When we hear him say something like “Woe to you who are rich, you have received your reward,” or “Love your enemies and bless those who curse you,” or “Whatever you do for the least of these you do for me,” we could easily respond with “What have you to do with us, Jesus of Nazareth?  Have you come to destroy us?”  Mind your own business!  Don’t mix religion and politics!  Stop trying to change things!  We just want it to be like we remember it.

The man with the unclean spirit speaks for the tired, locked-down religious institution that Jesus finds him in.  He speaks for everyone who wants to prop it up, keep it on life-support, preserve and maintain that old time religion when everyone knew their place and stayed in it, no one rocked the boat.  Church was about nationalism and preserving the status quo, no matter how contrary to Jesus’ teachings it may have been.

II.

The fact is that when Jesus shows up in your life it is a royal pain in the neck!  There’s lots of stuff that Jesus don’t put up with.  If we pay attention to what he’s saying and doing, business as usual is over.  We can’t keep listening to the unclean spirits in our hearts.  We can’t keep hating people who are not like us.  We can’t blame the poor for their poverty.  We can’t put one nation above all others.  We can’t get rich at others’ expense.  We can’t continue to degrade and debase God’s creation.  We can’t live on self-serving lies.

Who does Jesus deport?  Who does he incarcerate?  Who does he refuse to serve?  Who does he torture?  Who does he allow to starve?  To whom does he deny healthcare?  What wall does he advocate building?  Against whom does he make war?  No one… except the unclean spirits.  Those he casts away into the outer darkness.

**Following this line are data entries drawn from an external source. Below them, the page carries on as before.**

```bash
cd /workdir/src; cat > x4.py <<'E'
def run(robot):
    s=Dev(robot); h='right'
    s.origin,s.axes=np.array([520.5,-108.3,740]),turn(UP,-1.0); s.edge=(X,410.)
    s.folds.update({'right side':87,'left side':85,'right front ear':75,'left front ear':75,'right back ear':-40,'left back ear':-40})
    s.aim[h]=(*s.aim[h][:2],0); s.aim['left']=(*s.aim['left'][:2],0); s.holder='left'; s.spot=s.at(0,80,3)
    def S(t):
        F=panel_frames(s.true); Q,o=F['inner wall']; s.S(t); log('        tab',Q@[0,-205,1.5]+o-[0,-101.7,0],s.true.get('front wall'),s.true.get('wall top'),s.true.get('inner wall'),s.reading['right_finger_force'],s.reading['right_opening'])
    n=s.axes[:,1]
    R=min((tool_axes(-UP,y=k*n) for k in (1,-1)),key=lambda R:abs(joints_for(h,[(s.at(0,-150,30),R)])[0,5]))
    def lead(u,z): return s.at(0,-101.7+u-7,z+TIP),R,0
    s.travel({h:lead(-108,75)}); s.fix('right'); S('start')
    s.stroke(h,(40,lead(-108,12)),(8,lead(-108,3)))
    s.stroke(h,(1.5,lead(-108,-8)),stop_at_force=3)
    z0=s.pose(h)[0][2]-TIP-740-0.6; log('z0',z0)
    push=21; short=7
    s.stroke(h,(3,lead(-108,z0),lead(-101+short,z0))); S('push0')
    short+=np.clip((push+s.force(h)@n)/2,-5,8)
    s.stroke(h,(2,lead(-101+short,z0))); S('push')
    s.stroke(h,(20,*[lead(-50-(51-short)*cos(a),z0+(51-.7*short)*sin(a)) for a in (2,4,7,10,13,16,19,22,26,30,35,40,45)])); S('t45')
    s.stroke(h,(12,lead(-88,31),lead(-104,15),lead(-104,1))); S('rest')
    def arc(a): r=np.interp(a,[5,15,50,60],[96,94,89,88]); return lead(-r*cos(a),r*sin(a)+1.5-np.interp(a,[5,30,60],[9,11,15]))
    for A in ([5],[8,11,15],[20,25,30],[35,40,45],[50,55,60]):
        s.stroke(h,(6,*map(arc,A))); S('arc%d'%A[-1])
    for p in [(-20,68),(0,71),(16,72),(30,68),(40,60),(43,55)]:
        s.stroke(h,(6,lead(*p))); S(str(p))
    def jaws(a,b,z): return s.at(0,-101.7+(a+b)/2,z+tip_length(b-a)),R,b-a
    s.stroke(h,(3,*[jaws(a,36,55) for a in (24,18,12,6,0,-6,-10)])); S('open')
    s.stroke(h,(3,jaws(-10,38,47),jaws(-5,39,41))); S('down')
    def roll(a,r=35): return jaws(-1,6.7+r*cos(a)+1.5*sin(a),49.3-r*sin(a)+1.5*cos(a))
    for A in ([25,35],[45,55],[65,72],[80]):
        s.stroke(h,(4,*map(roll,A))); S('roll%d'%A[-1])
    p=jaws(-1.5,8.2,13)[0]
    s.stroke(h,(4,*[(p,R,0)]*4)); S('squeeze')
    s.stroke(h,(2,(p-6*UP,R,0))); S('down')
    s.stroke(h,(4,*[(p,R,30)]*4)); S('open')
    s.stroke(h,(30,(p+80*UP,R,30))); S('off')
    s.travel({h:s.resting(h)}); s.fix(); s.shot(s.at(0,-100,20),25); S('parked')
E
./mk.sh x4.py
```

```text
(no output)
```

Sometimes it certainly seems like this guy from Nazareth has only shown up to disrupt and destroy every assumption, prejudice, allegiance, habit, addiction, tradition, and delusion we hold… and he has.  The unclean spirit gets Jesus absolutely right.  He has come to destroy them.  He has come to destroy every institution that maintains and feeds on the fear, hatred, and anger that has throttled the human heart.  He has come to destroy every manifestation of bigotry, exclusion, superiority, division, and selfishness.

The unclean spirit finally, and also correctly, identified Jesus as “the Holy One of God.”  It realizes that all this overturning of the tables of our self-serving complacency is actually God’s work.  As Jesus has said a few verses earlier, he has come to proclaim the nearness of God’s Kingdom, which neutralizes and negates all our sordid and pitiful earthly kingdoms, invented and kept in business by a whole sorry host of unclean spirits.

The unclean spirit realizes that its time, its broken and fearful, oppressive and violent outlook, its heyday of leaching off the energy of this human, is over.  The fulfilled time of the Lord is made present in Jesus.  True humanity has emerged at last; now a humanity enslaved to unclean spirits is to be shown their true nature with and in God.  In Jesus Christ, the Holy One of God, our original blessing is being revealed to us.

The unclean spirit attempts to defame Jesus with the usual dismissive criticism: which is that he is from the sleepy, nowhere village of Nazareth and therefore, according to the Bible, can’t be the Messiah.  But it also can’t help but recognize the truth that Jesus is nevertheless the Holy One of God.      

III.

Jesus immediately tells the unclean spirit to “be silent, and come out of him!”  In doing this he separates the human being from the alien, unclean spirit possessing the human being.  Because no matter how depraved and unjust and violent our systems may be, they are not a product of our true and blessed humanity.  We are made in the Image of God!  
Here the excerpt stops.